Cominciò ad aiutare amiche vere e false, a fare una relazione, a trovare un modo per uscire, per dimagrire, per sembrare un po’ più alta: aiutò a conquistare il ragazzo dei propri sogni, che a volte era anche il suo; aiutò anche a dimenticarlo, con quel suo sorriso che agli altri appariva come uno scoglio, una luce nel buio, e che per lei era solo una prigione. Finirono le medie, e il suo sorriso continuò a far accorrere povere vittime, bisognose di affetto, consigli e consolazione.
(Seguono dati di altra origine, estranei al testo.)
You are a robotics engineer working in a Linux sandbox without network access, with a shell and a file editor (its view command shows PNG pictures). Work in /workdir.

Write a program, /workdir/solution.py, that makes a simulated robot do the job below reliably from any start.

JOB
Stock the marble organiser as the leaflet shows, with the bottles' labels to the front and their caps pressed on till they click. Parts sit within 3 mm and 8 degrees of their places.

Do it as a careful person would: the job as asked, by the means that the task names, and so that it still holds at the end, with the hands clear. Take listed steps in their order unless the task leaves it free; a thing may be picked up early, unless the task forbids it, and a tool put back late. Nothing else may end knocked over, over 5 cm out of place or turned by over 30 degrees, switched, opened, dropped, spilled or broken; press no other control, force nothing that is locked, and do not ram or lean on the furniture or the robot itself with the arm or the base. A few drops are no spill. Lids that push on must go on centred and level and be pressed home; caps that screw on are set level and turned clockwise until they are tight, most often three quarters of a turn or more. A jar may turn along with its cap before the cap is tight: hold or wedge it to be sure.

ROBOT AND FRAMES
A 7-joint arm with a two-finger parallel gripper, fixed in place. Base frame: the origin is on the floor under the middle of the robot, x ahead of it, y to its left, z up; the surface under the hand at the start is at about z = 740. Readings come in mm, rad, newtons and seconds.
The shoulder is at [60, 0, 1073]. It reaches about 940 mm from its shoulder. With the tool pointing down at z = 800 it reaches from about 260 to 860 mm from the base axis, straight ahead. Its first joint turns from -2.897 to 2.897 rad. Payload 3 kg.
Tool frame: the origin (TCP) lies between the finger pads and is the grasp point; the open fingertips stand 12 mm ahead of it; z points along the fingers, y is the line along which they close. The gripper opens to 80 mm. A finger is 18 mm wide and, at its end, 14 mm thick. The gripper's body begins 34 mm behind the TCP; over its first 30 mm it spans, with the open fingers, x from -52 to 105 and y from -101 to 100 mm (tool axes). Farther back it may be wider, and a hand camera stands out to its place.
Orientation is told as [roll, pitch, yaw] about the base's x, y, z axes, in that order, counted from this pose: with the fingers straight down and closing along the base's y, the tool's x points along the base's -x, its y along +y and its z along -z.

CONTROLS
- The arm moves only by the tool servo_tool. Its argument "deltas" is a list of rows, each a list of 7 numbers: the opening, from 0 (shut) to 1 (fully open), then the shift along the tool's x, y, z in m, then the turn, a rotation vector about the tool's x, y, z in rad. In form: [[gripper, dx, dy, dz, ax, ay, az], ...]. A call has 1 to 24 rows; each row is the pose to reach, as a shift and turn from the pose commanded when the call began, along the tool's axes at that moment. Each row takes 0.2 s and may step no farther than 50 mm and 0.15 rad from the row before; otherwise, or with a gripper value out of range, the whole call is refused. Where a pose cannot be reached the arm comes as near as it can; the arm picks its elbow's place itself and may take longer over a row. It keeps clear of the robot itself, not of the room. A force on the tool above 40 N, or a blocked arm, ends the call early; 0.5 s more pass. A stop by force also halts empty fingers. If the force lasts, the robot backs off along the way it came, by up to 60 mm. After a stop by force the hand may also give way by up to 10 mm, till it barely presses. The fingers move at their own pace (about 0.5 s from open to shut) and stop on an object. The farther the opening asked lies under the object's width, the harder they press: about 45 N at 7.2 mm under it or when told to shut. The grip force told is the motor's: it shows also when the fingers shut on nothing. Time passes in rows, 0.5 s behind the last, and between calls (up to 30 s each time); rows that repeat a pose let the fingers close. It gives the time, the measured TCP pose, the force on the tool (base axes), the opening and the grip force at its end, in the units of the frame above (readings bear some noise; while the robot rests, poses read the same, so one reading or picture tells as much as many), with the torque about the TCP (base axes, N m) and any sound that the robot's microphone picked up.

La bambina, ormai divenuta ragazza, incontrò tante altre volte l’amore, e fu il suo stesso sorriso a impedirle di essere felice: i ragazzi avevano bisogno di quella sua smorfia benevola, anche a costo di rimanere solo amici. Ogni volta che la ragazza sentiva ripetere quella terribile frase…:- Tengo troppo a te, non voglio perderti!! Rimaniamo amici.- sentiva le lacrime bruciare sotto gli occhi, senza potere uscire: anche loro si erano arrese a quel sorriso così tenace. Continuò a passare il tempo, e la ragazza divenne donna, poi vecchia, continuando ad aiutare le persone, nella speranza di dimenticare il suo dolore; non si sposò, troppo occupata a far sbocciare nuovi amori e a incollare cuori infranti; non ebbe figli piccoli da coccolare e figli grandi da guidare, troppo indaffarata a curare e a far ragionare quelli degli altri. Non ebbe nipoti a cui raccontare storie, impegnata a portare a spasso quegli degli altri. Morì da sola, senza gli amici che aveva aiutato, sorridendo, e venne chiusa in una scatola e sepolta in un cimitero. A ricordarla, una lapide, con scritto nome e cognome, data di nascita e di morte, con una semplicissima frase incisa…

“Il tuo sorriso ci illuminerà sempre”

ma la bambina, ragazza, donna, vecchia riuscì a vincere la sua battaglia, proprio un attimo prima di lasciare questo mondo; per la prima volta, in tutta la sua vita, riuscì a sorridere per se stessa, non per gli altri… pensò a tutto quello che aveva fatto, all’amore che non era riuscita a dare, per occuparsi di quello degli altri; pensò alle sue lacrime, morte nei suoi occhi, consapevoli di non poter dare sfogo al suo dolore, racchiuso nella prigione sorridente che l’aveva perseguitata.

 E sorrise.

Un attimo prima di morire, sorrise veramente, con tutto il suo cuore, con tutto il corpo, con tutta la sua anima. Mise tutta se stessa nel suo primo vero sorriso. E sapete perché? Era felice. Aveva vissuto per gli altri, ma sarebbe morta per se stessa. Capito perché storie come queste non ve le sentirete mai raccontare? Chi ha voglia di ricordarsi di qualcuno che non può più aiutare nessuno? Ecco perché Lei sorrideva sempre…. Sapeva che sarebbe morta, e che la sua tortura avrebbe avuto fine.